A: Under the parking policies of most rental properties, I believe that your son's car should not have been towed -- at least based on the weak reason provided by the property manager. It is reasonable and customary for the tenant to allow the use of her parking space by her guest or visitor on a short-term basis.
Typically, parking spaces are allocated to each tenant based on the number of occupants or bedrooms in the unit they rent. At some properties where parking is limited or there is a concern by the owner or property manager that unauthorized vehicles could unreasonably use spaces intended for tenants, then parking stickers or some type of control device is used.
In this case, there are no parking stickers, just signs indicating "Tenant Parking Only." I have never heard of anyone interpreting that to literally mean that an overnight visitor or guest cannot use the tenant's parking space on a short-term basis assuming the tenant's car is not illegally parked elsewhere on the property.
If ownership and management want to implement and enforce a strict parking policy, then the details should be clearly communicated in advance and warnings given before towing. I believe the consequences should match the misdeed. And in this case, to tow your son's car for parking in his girlfriend's parking space claiming that he is "not a tenant" is too harsh, in my opinion.
I suggest that your son write a letter to the owner and property manager seeking the reimbursement of the towing charges. If that is not successful, he may seek to recover the cost of the towing in small claims court but under no circumstances should his girlfriend withhold rent, as any dispute with the owner or property manager should be limited to your son.
Withholding rent has very serious consequences and should be used only under specific circumstances with the advice of legal counsel or a competent tenant-landlord legal adviser.
Q: We are owners of a rental house that has a well with a water purifier system.

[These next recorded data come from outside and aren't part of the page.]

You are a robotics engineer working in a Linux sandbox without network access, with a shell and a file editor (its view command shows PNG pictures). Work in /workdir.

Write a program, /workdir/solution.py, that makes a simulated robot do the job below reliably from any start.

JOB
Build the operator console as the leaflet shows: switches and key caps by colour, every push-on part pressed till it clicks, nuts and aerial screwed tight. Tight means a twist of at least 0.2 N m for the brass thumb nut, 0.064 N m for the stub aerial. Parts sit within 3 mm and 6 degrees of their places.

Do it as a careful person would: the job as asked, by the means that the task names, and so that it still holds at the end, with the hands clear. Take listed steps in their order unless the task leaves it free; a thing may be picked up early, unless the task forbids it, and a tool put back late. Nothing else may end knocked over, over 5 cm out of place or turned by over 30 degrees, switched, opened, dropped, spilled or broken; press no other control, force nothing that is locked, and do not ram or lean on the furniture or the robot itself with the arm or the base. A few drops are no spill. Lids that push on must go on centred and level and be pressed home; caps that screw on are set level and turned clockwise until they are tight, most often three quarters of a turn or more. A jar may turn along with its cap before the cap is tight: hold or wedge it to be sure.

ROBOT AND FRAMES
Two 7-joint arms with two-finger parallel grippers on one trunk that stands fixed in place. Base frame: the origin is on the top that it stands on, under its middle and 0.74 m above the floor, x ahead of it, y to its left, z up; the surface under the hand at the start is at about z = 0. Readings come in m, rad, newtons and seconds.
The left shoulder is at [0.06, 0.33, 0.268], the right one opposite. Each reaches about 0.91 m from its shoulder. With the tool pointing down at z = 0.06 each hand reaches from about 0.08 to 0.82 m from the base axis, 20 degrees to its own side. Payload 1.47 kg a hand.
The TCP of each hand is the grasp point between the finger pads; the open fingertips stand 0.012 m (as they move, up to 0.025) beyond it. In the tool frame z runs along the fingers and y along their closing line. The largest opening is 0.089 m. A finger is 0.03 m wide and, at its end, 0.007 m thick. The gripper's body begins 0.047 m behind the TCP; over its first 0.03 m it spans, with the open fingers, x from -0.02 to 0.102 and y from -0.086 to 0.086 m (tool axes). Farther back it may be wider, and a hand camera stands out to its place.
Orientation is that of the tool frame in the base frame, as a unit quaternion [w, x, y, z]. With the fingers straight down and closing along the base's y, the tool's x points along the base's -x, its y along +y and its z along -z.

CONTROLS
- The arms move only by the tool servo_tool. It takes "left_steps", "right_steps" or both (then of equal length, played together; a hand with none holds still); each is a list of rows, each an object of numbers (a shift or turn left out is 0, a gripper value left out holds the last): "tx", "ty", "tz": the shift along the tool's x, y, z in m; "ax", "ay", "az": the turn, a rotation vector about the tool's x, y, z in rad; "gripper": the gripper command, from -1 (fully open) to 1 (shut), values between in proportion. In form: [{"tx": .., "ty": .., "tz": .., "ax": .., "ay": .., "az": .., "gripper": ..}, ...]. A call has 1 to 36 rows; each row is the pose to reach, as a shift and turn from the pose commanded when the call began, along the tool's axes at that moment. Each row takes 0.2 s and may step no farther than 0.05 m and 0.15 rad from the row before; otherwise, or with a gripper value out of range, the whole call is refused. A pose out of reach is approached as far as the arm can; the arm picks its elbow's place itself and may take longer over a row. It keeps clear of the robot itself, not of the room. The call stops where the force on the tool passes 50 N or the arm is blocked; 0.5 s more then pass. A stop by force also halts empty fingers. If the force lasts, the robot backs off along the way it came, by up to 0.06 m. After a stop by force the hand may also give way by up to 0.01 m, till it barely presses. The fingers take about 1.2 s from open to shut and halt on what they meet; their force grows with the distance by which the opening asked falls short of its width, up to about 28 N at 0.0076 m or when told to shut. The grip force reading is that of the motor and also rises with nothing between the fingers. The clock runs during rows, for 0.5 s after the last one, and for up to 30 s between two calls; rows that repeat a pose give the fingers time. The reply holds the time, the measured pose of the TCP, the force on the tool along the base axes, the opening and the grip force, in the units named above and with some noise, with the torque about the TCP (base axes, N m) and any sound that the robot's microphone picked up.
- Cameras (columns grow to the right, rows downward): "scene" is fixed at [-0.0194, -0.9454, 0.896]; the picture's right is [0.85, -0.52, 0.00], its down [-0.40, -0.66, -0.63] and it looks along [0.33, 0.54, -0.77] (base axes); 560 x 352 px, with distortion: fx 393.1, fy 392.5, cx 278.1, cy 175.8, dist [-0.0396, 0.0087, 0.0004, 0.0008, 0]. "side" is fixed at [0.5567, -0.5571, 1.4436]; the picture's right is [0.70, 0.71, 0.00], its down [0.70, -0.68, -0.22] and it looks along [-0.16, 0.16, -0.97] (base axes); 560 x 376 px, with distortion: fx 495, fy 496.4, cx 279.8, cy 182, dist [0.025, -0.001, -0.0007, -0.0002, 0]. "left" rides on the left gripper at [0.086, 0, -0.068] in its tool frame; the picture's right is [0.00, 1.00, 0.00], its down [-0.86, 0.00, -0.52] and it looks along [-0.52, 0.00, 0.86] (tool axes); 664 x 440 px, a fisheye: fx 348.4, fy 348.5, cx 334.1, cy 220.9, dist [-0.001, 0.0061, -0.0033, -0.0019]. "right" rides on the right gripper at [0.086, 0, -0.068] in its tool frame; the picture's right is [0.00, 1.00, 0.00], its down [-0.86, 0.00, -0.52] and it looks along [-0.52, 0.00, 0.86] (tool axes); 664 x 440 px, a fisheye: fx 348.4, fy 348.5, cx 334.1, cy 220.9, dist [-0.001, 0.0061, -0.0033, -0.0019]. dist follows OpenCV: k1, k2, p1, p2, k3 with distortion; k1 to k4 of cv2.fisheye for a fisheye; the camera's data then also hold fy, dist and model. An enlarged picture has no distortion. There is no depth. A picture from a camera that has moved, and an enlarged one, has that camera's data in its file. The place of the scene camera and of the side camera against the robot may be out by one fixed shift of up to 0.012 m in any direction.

At the beginning of a recent tenancy, our maintenance person made a special trip to show the new tenants how to use and maintain the water purifier. Part of the information given to the tenants was to emphasize that the bleach reservoir needed to be kept filled, which takes just a few minutes every couple of weeks. We assumed the cost for the bleach and gave them several months' supply.
However, less than four months later, the tenants complained of a bad smell in the water. The maintenance person found that the tenants had not filled the bleach reservoir, and that this oversight was causing the water to smell. Should the tenant pay for this service call?
A: Yes. I believe that you made it very clear that the tenant is responsible for the proper maintenance of the water purifier. It is not unreasonable to expect that the tenant would be able to handle basic tasks like keeping the bleach reservoir filled.
If you felt that the oversight by the tenant was an honest mistake, you could agree to split the cost or waive it and re-emphasize that the next time they will be charged.
I also think that it would be a good idea to have a written addendum with the tenant that outlines the proper maintenance procedure.
The addendum should also state that any service calls resulting from the tenant's failure to do the basic maintenance of filling the bleach reservoir will be charged to the tenant and specify the amount of the charge, which should not exceed the actual cost to you from the maintenance person.
This column on issues confronting tenants and landlords is written by property manager Robert Griswold, author of "Property Management for Dummies" and "Property Management Kit for Dummies" and co-author of "Real Estate Investing for Dummies."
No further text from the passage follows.